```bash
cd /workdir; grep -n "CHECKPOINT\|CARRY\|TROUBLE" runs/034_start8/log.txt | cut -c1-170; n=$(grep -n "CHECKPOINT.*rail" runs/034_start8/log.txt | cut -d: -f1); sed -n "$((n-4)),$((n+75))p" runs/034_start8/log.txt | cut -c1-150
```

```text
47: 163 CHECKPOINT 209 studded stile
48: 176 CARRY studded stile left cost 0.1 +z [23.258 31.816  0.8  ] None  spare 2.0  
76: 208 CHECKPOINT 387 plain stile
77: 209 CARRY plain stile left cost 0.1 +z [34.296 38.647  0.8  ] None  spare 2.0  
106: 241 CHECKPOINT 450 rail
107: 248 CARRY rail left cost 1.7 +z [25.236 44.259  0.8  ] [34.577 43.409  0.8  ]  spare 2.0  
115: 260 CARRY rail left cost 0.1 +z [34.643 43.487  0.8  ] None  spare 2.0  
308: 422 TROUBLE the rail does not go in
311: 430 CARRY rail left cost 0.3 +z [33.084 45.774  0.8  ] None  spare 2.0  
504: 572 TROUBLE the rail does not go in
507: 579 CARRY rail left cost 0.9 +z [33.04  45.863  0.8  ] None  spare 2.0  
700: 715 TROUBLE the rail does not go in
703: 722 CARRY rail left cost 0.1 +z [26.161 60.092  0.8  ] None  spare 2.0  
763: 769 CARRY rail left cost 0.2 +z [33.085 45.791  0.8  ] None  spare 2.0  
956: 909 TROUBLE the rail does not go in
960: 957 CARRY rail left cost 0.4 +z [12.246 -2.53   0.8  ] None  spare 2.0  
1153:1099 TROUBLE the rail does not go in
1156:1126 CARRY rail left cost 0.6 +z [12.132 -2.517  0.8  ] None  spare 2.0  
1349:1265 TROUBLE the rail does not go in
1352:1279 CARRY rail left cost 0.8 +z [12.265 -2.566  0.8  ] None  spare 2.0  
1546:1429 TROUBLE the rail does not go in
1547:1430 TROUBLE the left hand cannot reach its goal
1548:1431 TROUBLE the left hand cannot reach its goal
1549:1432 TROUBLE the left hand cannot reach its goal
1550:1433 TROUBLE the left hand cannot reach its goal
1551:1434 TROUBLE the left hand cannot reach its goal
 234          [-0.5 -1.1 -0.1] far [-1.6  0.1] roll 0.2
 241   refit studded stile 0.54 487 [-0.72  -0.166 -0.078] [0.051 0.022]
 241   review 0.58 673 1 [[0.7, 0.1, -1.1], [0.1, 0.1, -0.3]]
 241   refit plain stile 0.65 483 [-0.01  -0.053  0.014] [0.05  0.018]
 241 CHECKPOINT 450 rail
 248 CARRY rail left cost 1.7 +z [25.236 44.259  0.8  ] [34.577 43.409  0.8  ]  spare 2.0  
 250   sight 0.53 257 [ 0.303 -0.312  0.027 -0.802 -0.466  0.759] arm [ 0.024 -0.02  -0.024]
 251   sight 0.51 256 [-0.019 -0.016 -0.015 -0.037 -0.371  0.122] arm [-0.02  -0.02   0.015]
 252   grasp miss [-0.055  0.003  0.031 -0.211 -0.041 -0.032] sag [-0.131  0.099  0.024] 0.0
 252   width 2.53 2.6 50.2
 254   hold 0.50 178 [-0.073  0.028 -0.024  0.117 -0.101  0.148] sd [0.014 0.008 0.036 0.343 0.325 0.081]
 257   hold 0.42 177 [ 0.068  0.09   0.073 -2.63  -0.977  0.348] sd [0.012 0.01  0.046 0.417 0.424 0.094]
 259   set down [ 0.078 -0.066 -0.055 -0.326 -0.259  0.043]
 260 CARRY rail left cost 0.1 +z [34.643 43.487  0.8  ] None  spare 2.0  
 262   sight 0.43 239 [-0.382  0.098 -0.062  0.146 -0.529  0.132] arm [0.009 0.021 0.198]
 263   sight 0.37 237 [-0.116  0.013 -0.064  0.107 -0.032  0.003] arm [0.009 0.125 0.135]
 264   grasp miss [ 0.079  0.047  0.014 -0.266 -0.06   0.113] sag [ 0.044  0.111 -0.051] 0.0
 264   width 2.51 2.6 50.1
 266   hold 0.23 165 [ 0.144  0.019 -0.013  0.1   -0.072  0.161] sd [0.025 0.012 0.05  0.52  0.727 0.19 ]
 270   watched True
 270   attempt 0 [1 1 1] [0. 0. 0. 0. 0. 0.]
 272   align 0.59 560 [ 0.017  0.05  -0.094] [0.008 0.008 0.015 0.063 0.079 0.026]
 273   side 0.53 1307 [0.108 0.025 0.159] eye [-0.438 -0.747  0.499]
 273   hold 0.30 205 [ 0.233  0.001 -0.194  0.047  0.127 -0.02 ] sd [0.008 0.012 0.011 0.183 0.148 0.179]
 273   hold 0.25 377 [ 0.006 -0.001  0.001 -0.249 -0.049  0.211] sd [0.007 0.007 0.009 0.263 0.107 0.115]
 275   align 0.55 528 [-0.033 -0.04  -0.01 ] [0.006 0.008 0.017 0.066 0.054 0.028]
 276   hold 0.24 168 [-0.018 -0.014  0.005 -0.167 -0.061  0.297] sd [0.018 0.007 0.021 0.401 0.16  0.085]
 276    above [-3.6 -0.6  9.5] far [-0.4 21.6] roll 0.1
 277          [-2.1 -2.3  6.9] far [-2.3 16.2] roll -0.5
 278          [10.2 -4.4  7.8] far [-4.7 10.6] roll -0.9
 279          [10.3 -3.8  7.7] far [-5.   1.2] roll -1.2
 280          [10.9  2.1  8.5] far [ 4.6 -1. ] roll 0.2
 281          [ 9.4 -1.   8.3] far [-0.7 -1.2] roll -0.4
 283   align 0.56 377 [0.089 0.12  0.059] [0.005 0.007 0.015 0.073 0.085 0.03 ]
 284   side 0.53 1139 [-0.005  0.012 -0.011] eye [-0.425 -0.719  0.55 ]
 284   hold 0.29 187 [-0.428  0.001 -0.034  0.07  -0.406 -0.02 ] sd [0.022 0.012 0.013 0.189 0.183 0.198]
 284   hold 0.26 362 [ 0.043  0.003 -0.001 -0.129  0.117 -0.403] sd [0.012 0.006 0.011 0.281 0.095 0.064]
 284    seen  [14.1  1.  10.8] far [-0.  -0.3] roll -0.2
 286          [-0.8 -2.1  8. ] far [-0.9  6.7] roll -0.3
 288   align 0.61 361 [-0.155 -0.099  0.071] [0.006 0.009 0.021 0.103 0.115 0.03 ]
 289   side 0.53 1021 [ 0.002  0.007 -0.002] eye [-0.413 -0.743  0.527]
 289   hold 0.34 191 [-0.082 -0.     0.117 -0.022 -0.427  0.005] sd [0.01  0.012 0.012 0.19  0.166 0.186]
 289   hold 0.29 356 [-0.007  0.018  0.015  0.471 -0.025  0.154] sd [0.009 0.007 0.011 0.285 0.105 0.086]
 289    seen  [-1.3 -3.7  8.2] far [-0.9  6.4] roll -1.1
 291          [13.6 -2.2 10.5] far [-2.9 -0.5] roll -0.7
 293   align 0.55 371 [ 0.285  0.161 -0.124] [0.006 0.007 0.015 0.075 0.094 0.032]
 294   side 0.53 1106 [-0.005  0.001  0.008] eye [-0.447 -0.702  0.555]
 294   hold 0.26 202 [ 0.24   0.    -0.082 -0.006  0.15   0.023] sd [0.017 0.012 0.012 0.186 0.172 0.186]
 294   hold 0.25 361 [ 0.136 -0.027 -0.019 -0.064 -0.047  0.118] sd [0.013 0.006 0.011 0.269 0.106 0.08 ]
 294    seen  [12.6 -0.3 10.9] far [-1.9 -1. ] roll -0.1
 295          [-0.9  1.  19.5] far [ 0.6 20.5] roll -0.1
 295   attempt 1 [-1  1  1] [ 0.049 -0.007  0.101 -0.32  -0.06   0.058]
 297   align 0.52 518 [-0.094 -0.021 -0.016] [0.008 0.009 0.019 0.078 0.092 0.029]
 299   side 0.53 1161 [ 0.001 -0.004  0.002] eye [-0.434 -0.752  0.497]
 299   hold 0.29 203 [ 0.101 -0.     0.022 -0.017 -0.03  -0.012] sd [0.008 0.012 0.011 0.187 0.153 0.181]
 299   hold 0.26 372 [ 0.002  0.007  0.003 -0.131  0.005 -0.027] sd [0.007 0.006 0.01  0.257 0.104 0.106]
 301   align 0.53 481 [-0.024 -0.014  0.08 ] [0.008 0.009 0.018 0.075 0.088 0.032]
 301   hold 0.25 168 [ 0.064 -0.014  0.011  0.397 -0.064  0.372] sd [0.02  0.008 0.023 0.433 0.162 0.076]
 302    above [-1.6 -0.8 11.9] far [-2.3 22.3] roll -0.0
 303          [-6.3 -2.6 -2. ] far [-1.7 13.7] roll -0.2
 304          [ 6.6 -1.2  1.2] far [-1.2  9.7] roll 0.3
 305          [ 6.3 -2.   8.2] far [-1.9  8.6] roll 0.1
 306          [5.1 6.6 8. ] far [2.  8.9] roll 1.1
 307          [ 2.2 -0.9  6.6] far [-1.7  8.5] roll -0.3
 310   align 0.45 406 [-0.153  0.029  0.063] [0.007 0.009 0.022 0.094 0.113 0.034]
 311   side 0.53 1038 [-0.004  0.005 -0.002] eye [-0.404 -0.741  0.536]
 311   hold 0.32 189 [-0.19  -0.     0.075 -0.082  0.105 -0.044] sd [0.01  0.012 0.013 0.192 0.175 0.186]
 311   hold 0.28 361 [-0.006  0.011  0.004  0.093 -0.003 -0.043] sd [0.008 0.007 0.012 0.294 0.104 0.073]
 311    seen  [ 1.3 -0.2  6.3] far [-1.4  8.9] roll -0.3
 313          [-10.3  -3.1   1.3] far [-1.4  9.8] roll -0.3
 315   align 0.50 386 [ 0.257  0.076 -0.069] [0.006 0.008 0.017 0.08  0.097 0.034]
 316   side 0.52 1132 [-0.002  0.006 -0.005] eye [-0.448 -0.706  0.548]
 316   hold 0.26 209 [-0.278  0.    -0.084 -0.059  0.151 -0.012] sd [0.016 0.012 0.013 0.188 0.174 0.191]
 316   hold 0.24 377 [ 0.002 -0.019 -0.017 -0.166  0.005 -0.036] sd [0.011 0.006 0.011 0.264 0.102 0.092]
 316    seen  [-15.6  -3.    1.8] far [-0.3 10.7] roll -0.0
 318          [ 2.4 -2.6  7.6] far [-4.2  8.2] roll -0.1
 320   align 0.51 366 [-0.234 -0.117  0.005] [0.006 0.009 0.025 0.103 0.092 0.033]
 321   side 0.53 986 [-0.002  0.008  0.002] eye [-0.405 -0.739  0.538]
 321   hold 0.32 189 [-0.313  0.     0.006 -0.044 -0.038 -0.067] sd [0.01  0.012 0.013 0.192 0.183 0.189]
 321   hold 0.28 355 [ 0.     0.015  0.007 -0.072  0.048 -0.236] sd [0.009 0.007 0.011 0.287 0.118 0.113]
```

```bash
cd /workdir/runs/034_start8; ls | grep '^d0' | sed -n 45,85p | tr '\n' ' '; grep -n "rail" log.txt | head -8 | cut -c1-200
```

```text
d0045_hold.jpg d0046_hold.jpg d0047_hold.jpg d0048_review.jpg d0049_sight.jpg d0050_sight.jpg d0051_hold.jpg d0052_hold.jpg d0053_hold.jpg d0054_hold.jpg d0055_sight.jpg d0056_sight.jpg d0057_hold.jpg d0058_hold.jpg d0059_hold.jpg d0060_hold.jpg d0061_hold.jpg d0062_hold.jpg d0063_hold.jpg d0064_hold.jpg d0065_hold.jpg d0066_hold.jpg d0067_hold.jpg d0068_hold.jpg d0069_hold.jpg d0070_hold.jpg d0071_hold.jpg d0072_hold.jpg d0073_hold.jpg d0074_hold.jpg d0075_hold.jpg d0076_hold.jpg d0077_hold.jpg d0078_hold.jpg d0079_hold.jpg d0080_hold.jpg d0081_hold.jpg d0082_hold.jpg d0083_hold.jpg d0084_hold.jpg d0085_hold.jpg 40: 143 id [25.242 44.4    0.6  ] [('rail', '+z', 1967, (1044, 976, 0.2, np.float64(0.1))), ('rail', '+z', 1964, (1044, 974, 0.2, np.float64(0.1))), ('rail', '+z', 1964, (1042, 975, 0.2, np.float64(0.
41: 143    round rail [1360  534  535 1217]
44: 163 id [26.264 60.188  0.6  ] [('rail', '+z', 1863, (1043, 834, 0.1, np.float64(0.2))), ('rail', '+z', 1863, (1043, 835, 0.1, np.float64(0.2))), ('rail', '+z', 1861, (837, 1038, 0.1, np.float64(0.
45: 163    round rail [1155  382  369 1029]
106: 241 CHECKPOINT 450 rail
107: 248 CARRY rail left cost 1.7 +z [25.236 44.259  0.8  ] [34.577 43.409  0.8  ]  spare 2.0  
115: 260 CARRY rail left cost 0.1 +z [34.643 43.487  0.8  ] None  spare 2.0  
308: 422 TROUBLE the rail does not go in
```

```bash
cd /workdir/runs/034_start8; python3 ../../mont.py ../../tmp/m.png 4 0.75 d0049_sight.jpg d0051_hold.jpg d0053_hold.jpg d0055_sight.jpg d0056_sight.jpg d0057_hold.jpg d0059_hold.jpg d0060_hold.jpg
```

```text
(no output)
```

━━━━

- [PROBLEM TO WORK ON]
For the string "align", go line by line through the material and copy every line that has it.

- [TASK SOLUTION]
 272   align 0.59 560 [ 0.017  0.05  -0.094] [0.008 0.008 0.015 0.063 0.079 0.026]
 275   align 0.55 528 [-0.033 -0.04  -0.01 ] [0.006 0.008 0.017 0.066 0.054 0.028]
 283   align 0.56 377 [0.089 0.12  0.059] [0.005 0.007 0.015 0.073 0.085 0.03 ]
 288   align 0.61 361 [-0.155 -0.099  0.071] [0.006 0.009 0.021 0.103 0.115 0.03 ]
 293   align 0.55 371 [ 0.285  0.161 -0.124] [0.006 0.007 0.015 0.075 0.094 0.032]
 297   align 0.52 518 [-0.094 -0.021 -0.016] [0.008 0.009 0.019 0.078 0.092 0.029]
 301   align 0.53 481 [-0.024 -0.014  0.08 ] [0.008 0.009 0.018 0.075 0.088 0.032]
 310   align 0.45 406 [-0.153  0.029  0.063] [0.007 0.009 0.022 0.094 0.113 0.034]
 315   align 0.50 386 [ 0.257  0.076 -0.069] [0.006 0.008 0.017 0.08  0.097 0.034]
 320   align 0.51 366 [-0.234 -0.117  0.005] [0.006 0.009 0.025 0.103 0.092 0.033]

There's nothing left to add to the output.